= Paul Kerensa =

English comedian (born 1979)

Paul Kerensa (born 1979 in Truro, Cornwall) is an English comedy writer and stand-up comedian.

== Education and career ==
He studied at Royal Grammar School, Guildford and the Guildford School of Acting. In 2002 Kerensa won ITV's 'Take The Mike' Award, and was a finalist in The Daily Telegraph Open Mic Awards and the BBC New Comedy Awards. Kerensa won the BBC Radio Titheridge Prize, leading to writing credits on many major BBC Radio 4 shows. He wrote, and briefly appeared in, the television series Miranda. He was a co-writer on the television series Not Going Out.

He appeared regularly on the segment "Pause for Thought", during The Chris Evans Breakfast Show on BBC Radio 2. Kerensa was writer on the 2015 series of TFI Friday. As of 2016 he was hired by Chris Evans as a writer on the 2016 series of Top Gear.

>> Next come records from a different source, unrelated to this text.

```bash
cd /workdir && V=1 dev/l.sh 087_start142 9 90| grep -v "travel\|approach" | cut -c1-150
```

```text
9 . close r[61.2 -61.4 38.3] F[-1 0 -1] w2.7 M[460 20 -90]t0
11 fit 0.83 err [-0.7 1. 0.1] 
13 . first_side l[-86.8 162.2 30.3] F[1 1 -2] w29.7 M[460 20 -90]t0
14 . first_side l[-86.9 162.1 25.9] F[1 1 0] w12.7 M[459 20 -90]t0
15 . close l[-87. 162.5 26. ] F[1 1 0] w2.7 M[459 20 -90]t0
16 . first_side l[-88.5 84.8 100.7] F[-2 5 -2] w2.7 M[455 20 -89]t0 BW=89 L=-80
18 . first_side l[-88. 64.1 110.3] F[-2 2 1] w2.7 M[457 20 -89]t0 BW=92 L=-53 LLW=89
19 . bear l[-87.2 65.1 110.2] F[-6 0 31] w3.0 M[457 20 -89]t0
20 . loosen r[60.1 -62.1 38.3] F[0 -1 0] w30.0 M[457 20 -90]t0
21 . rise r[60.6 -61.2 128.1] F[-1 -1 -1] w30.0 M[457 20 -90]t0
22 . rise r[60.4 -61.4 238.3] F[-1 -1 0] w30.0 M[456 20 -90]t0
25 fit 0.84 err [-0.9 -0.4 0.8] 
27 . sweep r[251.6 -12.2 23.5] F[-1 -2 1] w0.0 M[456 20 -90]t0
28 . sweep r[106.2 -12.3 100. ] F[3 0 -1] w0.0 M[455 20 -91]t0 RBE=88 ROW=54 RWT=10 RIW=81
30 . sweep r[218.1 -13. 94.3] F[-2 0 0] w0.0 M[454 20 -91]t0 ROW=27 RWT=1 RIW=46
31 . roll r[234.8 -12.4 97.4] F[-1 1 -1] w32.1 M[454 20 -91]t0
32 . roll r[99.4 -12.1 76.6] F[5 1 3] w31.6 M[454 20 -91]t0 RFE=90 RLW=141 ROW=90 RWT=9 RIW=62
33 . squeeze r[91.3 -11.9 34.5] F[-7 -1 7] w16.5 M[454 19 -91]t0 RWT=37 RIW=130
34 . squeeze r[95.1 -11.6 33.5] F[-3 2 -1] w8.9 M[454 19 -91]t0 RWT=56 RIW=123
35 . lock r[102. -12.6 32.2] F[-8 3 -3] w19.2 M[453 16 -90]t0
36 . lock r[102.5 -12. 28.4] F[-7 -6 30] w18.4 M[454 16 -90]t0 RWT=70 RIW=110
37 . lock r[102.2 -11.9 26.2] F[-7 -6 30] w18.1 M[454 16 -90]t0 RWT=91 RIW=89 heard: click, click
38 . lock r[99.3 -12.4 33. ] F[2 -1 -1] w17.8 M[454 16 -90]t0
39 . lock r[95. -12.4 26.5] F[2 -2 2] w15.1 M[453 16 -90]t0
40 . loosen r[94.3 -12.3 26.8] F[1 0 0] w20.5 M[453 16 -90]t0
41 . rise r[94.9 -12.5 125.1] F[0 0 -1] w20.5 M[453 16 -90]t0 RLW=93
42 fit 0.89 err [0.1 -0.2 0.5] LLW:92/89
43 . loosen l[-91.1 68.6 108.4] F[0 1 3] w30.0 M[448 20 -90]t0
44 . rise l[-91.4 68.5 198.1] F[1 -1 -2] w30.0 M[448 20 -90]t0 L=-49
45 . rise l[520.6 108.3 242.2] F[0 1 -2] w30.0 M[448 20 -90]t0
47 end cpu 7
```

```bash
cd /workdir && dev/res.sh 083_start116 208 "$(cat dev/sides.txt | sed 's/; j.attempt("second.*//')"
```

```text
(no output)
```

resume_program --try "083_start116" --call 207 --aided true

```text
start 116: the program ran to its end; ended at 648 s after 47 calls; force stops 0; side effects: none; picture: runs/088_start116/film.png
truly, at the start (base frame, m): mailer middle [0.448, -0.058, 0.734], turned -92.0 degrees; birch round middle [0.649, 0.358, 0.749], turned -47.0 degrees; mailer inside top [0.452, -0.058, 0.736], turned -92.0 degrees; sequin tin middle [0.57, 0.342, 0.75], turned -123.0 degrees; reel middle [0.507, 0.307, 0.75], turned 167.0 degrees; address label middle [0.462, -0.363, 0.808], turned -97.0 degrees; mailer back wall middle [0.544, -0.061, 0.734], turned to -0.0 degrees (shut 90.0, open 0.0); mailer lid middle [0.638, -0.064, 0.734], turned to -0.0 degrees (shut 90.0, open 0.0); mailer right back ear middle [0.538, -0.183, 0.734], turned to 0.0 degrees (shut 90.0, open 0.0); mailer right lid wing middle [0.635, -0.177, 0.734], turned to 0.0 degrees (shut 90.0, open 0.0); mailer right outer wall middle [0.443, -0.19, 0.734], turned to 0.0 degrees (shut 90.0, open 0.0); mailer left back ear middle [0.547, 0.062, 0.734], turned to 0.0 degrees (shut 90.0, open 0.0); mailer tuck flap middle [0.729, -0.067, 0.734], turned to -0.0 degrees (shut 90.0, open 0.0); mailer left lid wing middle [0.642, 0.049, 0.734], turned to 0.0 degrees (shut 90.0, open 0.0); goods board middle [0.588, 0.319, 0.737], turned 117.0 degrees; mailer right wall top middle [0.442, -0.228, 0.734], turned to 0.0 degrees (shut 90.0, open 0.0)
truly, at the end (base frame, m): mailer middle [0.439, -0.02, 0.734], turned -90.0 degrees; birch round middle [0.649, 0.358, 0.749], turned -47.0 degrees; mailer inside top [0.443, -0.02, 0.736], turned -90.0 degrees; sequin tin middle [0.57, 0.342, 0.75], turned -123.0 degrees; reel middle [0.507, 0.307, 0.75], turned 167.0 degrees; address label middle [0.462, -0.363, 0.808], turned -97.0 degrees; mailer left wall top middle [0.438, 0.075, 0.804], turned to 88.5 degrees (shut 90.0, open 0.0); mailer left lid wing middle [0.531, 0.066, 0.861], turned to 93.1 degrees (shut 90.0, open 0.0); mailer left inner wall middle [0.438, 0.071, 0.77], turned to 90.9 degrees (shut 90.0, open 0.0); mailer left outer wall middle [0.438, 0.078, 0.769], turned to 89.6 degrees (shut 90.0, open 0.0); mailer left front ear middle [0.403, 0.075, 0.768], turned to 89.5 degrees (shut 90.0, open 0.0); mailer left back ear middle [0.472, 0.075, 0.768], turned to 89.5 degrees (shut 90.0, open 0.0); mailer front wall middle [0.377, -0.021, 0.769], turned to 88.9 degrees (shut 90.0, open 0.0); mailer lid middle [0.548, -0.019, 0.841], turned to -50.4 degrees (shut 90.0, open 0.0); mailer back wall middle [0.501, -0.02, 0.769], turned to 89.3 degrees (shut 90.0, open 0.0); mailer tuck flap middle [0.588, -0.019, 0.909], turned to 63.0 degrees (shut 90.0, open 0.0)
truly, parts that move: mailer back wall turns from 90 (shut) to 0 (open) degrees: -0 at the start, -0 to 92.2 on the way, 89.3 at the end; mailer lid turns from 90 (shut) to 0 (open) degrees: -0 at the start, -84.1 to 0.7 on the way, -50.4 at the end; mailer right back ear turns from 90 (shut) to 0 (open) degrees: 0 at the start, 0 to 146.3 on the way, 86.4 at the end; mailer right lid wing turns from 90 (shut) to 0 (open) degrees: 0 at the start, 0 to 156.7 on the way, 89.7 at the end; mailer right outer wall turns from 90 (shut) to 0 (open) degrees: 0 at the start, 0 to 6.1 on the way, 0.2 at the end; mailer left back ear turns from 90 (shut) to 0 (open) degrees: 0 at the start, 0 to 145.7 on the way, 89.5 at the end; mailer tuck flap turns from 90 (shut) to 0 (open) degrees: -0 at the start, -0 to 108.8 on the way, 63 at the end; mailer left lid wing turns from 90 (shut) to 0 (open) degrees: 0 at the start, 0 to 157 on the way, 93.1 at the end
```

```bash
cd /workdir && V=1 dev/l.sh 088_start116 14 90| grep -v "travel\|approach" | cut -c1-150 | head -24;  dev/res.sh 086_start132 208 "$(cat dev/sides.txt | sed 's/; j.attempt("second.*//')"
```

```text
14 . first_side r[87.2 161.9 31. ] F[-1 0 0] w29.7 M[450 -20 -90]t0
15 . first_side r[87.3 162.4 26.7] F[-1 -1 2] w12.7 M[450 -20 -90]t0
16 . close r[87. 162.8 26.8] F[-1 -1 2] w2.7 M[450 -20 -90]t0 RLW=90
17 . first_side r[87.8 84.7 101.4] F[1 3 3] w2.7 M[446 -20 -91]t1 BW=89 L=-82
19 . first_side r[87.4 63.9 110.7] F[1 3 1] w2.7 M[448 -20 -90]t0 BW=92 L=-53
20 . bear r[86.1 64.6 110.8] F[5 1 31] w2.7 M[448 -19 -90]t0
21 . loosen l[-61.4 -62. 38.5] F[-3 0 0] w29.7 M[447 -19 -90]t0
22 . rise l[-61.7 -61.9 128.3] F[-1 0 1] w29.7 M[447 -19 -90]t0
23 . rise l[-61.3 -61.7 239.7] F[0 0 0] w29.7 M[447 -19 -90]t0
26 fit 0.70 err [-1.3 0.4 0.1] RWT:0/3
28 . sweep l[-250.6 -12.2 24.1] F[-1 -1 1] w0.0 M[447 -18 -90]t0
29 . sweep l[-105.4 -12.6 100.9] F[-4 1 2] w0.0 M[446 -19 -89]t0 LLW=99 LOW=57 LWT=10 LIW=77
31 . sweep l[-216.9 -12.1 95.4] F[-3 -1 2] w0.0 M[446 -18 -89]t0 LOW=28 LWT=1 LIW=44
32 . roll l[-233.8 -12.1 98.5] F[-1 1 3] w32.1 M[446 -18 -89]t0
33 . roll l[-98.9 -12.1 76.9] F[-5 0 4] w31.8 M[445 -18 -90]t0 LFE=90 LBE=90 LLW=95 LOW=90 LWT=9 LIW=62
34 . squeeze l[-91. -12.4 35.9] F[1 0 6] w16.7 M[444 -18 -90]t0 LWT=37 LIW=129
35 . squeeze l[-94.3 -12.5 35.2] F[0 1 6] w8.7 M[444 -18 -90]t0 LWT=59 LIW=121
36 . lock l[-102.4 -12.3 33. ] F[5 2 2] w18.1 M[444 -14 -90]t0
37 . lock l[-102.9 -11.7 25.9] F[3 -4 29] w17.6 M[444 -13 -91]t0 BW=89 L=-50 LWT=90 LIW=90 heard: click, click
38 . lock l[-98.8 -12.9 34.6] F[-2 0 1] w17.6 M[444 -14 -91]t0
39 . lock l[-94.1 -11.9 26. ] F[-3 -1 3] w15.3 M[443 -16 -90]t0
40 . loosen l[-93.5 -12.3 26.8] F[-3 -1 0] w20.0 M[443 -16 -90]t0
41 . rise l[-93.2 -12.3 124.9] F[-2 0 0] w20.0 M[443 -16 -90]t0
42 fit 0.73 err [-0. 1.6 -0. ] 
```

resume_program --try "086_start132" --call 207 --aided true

In 2025 he wrote The Truth About Phyllis Twigg, a play about what is now believed to be the first original radio play "The Truth About Father Christmas", broadcast on December 24th 1922. The Truth About Phyllis Twigg aired on BBC Radio 4 on December 24th 2025.

== Books ==
In 2013 Kerensa authored the book So A Comedian Walks Into A Church: Confessions of a Kneel-Down Stand-up, followed in 2014 by "Genesis: The Bibluffer's Guide".